- Date: 1 October 2020
- Venue: Freemasons Hall, Adelaide, Australia
- Hosted by: Jessica Braithwaite and Dylan Lewis
- Most wins: Tones and I; Stella Donnelly; (2)
- Most nominations: Tones and I; Stella Donnelly; Julia Jacklin; Sampa The Great; (3)
- Website: Official website

= AIR Awards of 2020 =

Edition of annual Australian music award

The 2020 AIR Awards was the fourteenth annual Australian Independent Record Labels Association Music Awards ceremony (generally known as the AIR Awards). It took place on 1 October 2020 in Adelaide.

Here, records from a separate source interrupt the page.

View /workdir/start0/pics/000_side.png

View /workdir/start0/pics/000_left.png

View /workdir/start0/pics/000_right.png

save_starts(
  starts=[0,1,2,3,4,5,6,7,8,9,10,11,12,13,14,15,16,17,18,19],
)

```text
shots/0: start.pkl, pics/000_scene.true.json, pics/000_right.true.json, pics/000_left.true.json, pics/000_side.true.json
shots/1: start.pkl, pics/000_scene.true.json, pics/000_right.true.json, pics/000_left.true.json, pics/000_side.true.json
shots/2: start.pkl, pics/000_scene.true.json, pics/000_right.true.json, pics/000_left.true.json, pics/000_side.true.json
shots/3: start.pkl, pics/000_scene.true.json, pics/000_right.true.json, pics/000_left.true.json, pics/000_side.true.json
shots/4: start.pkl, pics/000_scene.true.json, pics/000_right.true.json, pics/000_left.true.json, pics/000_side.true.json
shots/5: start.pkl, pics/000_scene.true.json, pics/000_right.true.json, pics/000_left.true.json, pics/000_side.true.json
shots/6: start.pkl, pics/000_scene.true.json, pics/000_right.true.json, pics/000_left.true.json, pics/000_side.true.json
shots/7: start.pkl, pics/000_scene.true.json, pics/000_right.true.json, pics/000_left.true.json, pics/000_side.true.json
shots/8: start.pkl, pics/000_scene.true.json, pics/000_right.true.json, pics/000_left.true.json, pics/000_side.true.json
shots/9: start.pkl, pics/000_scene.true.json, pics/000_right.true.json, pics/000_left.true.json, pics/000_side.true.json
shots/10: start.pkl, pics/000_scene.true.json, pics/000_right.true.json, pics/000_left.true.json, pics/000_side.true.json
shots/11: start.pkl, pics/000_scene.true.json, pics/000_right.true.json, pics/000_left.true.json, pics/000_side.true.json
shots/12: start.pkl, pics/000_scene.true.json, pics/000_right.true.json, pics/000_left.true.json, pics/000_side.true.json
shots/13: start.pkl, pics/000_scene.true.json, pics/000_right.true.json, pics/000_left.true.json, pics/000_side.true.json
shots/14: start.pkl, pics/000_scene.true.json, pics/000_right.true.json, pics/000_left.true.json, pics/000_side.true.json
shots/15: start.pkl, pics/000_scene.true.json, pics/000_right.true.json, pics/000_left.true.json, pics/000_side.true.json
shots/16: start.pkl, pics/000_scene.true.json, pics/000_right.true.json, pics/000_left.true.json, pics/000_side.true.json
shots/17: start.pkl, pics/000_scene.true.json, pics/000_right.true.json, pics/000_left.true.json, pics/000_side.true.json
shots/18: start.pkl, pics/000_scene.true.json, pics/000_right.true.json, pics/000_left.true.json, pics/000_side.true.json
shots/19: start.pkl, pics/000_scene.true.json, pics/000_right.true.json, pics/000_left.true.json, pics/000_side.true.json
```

The nominations were revealed on 7 July 2020, consisting of sixteen categories, up four from twelve, as was the case in 2019. The four new categories were: Best Independent Pop Album or EP, Best Independent Rock Album or EP, Best Independent Children's Album or EP, and Best Independent Soul/R&B Album or EP. The award for Best Independent Hard Rock, Heavy or Punk Album was split in two, recognising Punk and Heavy separately. For the first time, the ceremony didn't include the Best Independent Artist category.

==Performers==
- Stella Donnelly
- The Teskey Brothers
- Angie McMahon
- The Soul Movers

==Nominees and winners==
===AIR Awards===
Winners are listed first and highlighted in boldface; other final nominees are listed alphabetically.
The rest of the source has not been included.